“I never thought I was going to be an actress,” Jenna Dewan Tatum insists.
While performing as a backup dancer with ’N Sync at the 2002 Grammys, Dewan Tatum was spotted by a manager who urged her to give acting a shot. Thanks to her dance training, she soon booked the wildly successful 2006 dance pic “Step Up” opposite future husband Channing Tatum. “I went on one audition and then everything happened.”
The 35-year-old actress-dancer’s red-carpet evolution took a little longer. “Dancers wear lots of makeup,” she says. “We’re flamboyant personalities. So that translated into my style in the beginning because that was who I was.”
To wit: An early photograph of a 22-year-old Dewan Tatum at a Los Angeles Fashion Week event wearing a black, belly-baring, off-the-shoulder cropped top, bell-bottom jeans, a black studded belt and a sparkly newsboy cap. “That’s what you wore to dance class and that’s what I was wearing as street style,” she says. “I look at older red-carpet pictures and I’m way too much. Too much makeup, hair, boobs — everything. I look at these pictures now and I laugh and cringe, but you evolve.”
Since then, the actress has gotten married and gave birth to her daughter Everly all while appearing in films (“100 Years”) and on television series (“American Horror Story” and “Supergirl”). She also hired stylist Brad Goreski to fine-tune her red-carpet aesthetic. “He takes my vision and helps make it happen,” she says, noting that favorite designers include Zuhair Murad, Saint Laurent and Prabal Gurung.
Goreski and Dewan Tatum began working together for her first Oscars in 2013. She was eight months pregnant. “I thought it was so neat that our child was going to be experiencing this really magical, Hollywood moment,” she says. But the perfect evening soon turned to panic during the show’s opening monologue. “I started to feel like I was going to pass out because my dress was so tight,” she laughs. “I was like, ‘No. No. No. This cannot happen. I can not pass out on live TV,’” She slyly unzipped her black-lace Rachel Roy gown and attempted to stay calm. Afterward, she went backstage, took a breather and got a second wind. “I went to a few after parties, too. I was a bit of a rock star that night. I was on an Oscars high.”
Admittedly, the actress is just as happy at home as she is at any Hollywood event. “Off-duty, I’m low-maintenance,” says the newly anointed Danskin ambassador. Her day-to-day “boho chic” wardrobe often consists of A.L.C., Rag & Bone, and, naturally, Danskin when she’s working out or relaxing.
Dewan Tatum dresses based on her mood and enjoys taking risks. “My husband always jokes, ‘I don’t know how, but I know you will somehow pull that off,’” she says. “We never tell each other what to wear.” But they’ll occasionally chime in with what not to wear. “You know the high-waisted Levi’s that are redone to be fashionable? He thinks they are the most unattractive things ever. Every time I wear them, he’s like, ‘Oh. The mom jeans!’”

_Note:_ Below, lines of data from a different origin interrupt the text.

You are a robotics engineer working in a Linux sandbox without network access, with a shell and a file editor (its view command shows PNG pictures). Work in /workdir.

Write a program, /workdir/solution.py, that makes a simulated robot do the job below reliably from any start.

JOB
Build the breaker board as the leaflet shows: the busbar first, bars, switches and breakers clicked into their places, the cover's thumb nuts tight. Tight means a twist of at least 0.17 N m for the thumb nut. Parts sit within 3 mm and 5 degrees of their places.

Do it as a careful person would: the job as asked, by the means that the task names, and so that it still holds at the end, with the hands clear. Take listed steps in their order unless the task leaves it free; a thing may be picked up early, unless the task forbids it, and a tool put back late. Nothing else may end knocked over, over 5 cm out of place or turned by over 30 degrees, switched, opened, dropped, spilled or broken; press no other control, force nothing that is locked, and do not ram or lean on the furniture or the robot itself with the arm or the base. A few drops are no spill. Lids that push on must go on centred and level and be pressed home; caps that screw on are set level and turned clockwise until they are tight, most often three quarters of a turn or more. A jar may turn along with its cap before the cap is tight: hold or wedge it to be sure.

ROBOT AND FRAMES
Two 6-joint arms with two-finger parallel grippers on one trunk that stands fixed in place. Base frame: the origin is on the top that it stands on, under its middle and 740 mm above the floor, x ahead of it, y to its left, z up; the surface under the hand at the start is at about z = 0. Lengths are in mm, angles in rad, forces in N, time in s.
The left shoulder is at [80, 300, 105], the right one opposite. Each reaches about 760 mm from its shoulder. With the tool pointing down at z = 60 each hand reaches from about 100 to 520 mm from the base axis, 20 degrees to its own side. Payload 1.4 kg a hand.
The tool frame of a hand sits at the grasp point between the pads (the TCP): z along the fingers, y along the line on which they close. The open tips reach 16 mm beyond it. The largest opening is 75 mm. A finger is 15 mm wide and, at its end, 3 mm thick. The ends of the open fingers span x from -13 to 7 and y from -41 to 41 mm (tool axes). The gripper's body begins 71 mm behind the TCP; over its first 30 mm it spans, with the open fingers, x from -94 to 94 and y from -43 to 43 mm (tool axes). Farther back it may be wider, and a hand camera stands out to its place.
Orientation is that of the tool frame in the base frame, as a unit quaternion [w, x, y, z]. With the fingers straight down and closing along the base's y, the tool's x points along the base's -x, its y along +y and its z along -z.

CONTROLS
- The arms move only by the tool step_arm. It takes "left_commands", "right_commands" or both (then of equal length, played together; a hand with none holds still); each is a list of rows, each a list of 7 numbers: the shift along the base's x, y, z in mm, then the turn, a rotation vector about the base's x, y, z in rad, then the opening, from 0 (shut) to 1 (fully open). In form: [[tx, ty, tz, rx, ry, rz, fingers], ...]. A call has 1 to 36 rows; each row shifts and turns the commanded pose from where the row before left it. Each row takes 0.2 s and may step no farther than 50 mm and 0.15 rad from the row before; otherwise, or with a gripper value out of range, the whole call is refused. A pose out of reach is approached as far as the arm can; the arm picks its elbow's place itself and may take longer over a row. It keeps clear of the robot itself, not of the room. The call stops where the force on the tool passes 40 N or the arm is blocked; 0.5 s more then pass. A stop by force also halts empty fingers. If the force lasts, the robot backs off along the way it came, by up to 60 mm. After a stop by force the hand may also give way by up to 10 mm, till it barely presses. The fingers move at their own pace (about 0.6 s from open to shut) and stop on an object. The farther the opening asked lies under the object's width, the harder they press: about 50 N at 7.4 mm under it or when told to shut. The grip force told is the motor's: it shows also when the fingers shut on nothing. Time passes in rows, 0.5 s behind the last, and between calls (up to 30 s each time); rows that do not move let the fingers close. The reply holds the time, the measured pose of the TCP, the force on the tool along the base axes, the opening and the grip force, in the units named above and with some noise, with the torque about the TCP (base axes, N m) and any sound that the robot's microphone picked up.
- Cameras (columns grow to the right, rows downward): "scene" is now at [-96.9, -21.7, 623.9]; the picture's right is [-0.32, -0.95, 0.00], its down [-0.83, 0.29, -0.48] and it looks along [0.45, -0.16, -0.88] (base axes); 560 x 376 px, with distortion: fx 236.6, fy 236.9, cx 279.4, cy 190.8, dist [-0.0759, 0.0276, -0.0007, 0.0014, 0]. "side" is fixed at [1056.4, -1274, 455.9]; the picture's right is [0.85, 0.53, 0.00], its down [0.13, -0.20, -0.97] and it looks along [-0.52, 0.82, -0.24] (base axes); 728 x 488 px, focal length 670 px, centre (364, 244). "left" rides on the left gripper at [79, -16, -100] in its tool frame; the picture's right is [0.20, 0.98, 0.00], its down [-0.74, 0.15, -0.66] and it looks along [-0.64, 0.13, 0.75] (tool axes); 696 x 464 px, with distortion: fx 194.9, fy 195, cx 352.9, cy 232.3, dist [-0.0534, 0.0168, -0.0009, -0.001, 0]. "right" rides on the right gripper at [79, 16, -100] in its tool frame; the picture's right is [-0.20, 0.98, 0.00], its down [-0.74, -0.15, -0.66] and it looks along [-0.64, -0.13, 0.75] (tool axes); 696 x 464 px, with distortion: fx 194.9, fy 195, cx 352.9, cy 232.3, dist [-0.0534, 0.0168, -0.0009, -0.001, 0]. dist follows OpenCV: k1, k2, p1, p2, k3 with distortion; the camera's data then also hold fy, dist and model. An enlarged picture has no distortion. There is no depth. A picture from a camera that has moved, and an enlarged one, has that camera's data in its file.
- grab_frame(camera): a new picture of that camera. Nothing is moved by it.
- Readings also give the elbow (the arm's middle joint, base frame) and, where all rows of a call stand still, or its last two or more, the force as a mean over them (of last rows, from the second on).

Like most married couples, she has her own enduring grievances. “He does this thing where he takes his Hanes T-shirts and he cuts off the armbands to wear as a sweatband when he works out,” she notes. “I find these armbands all over the house. I always throw them out and he’s like, ‘Why do you keep throwing them out? I use them when I work out.’ There’s like 400 of them around the house. It cracks me up. I think it’s the weirdest, most Tampa thing that he does.”
Yet Dewan Tatum does approve of his taste in fine jewelry. Her collection includes pieces by Neil Lane, Jennifer Meyer and Irene Neuwirth. “I’ve told him, ‘This is something to pass down to our daughter.’” In the meantime, Everly is too young to understand the commotion. When the couple gets ready together for events, the three-year-old calls it “the makeup party” as she watches a team of professionals help prep the duo. “She’s never seen us walk down a carpet,” she says. “Maybe in a couple years she’ll understand.”
Dewan Tatum purges her closet often and only keeps items that have special meaning, like the green dress she wore in the final scene of “Step Up.” Asked when she might wear it next, she quips, “When I want to fully embarrass Everly — and Chan and I are like, ‘Watch us do the ending dance. This is where you came from.’”
In the meantime, Dewan Tatum is focused on producing. She has a dance competition reality show in the pipeline for NBC and sold a scripted project based on her life as a dancer on tour. “It’s going to be a little bit dark and twisted,” she says. “It’s untitled, but it’s been bought. I’m not able to say where yet.” New projects aside, she has no plans to hang up her acting or dancing shoes. “I feel like I’m just beginning,” she says. “I don’t feel like I’ve even scratched the surface of the things that I want to create and do.”